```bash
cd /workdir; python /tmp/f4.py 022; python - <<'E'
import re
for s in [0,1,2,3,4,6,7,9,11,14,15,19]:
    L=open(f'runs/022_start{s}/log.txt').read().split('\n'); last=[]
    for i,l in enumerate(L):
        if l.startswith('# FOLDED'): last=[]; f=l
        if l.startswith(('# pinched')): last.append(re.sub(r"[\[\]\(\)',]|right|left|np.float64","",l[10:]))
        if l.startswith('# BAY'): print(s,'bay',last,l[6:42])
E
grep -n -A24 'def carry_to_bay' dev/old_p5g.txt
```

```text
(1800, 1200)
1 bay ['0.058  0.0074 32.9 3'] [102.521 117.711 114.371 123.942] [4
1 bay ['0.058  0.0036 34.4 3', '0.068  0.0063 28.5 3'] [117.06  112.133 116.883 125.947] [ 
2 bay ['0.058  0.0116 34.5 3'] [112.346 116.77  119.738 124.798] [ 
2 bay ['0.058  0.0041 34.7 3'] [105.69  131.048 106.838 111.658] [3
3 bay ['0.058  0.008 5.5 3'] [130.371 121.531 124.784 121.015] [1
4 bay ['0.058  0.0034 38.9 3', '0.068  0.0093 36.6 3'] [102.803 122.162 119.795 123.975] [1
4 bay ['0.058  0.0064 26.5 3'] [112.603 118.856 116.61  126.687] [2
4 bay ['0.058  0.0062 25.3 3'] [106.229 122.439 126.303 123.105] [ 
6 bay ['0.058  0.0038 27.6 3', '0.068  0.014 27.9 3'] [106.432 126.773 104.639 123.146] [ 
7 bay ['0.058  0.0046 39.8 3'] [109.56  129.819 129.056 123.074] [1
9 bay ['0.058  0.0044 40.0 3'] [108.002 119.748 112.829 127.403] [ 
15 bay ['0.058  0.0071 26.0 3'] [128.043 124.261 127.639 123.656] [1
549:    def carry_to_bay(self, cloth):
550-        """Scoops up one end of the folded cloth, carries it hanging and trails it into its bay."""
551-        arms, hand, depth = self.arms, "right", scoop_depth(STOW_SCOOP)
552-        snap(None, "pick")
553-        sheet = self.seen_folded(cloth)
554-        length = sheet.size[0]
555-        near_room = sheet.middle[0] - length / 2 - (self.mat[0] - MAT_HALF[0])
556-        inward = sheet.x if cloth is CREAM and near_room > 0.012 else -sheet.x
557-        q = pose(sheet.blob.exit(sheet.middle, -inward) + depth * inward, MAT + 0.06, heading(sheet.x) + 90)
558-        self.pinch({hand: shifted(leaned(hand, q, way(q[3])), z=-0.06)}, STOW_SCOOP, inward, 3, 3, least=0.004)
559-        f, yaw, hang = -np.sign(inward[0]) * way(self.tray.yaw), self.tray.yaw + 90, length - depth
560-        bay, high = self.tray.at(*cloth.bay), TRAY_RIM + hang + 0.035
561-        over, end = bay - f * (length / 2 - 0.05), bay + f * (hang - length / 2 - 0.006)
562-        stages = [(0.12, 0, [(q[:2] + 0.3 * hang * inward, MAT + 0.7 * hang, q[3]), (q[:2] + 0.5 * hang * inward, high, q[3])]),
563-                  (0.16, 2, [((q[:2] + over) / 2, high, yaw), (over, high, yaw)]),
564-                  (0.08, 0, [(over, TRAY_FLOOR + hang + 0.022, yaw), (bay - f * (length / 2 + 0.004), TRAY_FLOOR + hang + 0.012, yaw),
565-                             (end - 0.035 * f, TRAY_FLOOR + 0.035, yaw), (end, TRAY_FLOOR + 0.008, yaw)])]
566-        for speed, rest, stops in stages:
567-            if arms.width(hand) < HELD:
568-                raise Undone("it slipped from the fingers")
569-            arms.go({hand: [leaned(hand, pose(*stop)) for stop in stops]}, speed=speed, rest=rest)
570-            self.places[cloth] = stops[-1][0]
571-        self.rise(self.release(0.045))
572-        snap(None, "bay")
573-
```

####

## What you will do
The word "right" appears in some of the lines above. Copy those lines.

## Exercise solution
        if l.startswith(('# pinched')): last.append(re.sub(r"[\[\]\(\)',]|right|left|np.float64","",l[10:]))
551-        arms, hand, depth = self.arms, "right", scoop_depth(STOW_SCOOP)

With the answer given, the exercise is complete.